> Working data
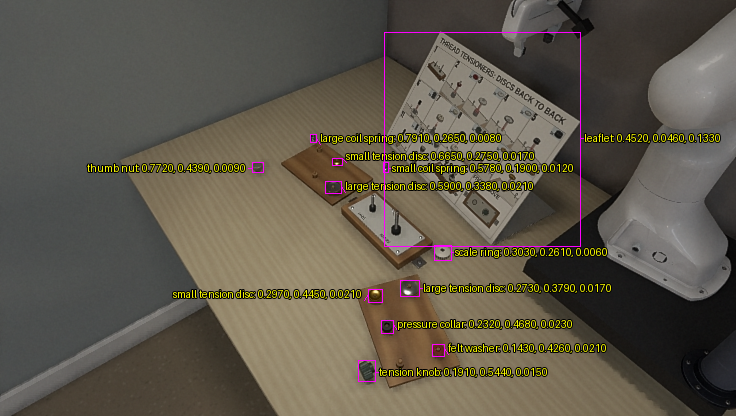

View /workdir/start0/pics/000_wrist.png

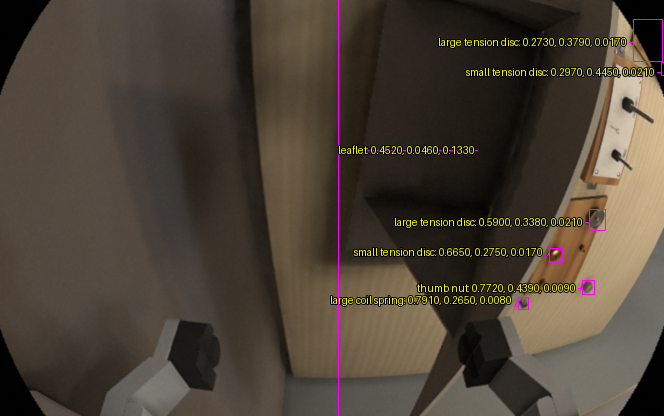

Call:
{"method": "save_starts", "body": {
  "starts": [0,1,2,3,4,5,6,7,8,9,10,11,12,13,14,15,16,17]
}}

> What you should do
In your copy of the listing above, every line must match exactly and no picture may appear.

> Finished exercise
View /workdir/start0/pics/000_wrist.png


Call:
{"method": "save_starts", "body": {
  "starts": [0,1,2,3,4,5,6,7,8,9,10,11,12,13,14,15,16,17]
}}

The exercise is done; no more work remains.